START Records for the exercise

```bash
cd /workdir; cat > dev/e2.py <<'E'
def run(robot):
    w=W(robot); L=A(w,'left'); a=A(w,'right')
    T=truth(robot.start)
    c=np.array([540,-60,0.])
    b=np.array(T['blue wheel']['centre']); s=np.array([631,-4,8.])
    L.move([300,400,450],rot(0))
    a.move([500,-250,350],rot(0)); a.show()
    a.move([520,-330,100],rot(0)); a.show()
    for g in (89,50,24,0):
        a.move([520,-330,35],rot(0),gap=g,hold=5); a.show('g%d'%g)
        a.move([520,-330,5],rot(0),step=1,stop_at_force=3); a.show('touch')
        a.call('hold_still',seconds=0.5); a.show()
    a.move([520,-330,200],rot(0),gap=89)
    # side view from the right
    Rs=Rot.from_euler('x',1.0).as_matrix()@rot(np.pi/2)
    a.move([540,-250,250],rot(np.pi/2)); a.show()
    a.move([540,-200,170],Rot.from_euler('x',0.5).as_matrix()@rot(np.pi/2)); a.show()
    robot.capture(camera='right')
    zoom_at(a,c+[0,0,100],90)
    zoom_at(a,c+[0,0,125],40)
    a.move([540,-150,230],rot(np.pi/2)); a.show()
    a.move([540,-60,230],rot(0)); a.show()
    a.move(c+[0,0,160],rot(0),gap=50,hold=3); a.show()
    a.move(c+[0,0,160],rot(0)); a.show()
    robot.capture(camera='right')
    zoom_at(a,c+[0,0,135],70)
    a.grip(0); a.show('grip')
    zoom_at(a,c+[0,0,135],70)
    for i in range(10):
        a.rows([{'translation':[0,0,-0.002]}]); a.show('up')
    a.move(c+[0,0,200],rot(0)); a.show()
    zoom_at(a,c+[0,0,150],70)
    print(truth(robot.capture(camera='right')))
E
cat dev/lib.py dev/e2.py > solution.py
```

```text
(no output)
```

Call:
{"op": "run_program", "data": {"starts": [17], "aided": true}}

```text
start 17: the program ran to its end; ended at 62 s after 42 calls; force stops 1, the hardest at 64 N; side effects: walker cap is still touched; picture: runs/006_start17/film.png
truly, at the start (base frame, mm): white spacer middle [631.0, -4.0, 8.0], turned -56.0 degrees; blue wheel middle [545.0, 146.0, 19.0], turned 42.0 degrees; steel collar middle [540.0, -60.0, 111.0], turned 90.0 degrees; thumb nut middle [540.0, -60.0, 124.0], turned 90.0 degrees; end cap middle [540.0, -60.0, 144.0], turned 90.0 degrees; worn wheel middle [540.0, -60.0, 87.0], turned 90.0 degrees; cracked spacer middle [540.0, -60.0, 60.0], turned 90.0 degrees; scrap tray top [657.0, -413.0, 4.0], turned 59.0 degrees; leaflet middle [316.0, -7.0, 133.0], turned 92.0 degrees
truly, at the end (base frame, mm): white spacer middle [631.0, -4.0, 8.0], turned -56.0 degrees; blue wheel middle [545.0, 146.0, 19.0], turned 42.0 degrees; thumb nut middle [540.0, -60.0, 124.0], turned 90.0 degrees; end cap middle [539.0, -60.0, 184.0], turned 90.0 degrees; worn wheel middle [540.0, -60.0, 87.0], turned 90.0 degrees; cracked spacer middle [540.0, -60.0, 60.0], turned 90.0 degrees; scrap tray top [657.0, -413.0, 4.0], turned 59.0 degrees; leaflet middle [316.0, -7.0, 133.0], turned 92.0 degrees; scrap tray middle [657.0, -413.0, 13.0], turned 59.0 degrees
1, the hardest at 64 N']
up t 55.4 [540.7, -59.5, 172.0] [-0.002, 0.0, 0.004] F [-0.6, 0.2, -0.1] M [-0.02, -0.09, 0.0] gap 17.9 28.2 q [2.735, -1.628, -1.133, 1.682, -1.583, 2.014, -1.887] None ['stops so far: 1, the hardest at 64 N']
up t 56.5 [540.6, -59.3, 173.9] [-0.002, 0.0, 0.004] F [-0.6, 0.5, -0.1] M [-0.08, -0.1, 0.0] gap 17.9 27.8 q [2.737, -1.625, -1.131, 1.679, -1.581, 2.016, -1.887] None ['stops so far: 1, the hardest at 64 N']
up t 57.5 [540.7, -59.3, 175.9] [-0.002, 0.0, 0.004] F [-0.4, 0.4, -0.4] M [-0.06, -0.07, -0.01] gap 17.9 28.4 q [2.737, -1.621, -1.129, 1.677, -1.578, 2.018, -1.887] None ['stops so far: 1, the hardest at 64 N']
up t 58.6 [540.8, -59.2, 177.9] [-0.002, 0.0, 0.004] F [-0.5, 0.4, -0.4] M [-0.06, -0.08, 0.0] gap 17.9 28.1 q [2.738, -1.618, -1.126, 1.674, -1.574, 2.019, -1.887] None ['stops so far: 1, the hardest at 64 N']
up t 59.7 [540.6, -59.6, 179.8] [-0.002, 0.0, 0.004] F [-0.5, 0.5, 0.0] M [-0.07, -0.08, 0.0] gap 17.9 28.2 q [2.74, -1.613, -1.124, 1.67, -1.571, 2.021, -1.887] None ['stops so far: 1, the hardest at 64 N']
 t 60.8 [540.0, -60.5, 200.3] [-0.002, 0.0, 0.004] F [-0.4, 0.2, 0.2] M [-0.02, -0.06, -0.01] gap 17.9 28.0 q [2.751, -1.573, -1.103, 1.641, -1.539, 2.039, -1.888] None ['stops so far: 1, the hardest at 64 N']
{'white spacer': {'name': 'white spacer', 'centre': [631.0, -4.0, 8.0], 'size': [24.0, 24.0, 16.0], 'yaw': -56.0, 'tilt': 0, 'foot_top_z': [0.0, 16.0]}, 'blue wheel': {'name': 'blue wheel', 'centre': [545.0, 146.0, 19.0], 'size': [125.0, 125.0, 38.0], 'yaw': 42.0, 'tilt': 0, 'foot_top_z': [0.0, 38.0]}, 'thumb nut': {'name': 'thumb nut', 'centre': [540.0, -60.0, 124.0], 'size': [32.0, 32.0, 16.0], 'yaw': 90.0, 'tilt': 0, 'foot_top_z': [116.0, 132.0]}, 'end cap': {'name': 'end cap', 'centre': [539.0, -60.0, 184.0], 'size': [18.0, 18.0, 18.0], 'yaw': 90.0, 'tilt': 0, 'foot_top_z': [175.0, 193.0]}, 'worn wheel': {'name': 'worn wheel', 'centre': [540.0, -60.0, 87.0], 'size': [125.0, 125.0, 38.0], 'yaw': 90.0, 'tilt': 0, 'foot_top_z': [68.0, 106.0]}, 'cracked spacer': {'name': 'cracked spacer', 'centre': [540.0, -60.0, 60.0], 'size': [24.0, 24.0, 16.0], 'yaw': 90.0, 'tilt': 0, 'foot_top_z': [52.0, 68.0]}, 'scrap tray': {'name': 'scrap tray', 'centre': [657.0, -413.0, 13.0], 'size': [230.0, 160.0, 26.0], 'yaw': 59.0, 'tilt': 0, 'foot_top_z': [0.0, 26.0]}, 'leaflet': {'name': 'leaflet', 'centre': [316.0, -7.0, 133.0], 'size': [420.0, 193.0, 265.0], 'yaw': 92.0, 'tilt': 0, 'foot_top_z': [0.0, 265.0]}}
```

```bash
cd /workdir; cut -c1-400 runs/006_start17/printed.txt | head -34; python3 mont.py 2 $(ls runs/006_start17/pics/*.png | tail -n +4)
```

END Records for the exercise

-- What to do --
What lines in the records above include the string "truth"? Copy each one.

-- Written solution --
    T=truth(robot.start)
    print(truth(robot.capture(camera='right')))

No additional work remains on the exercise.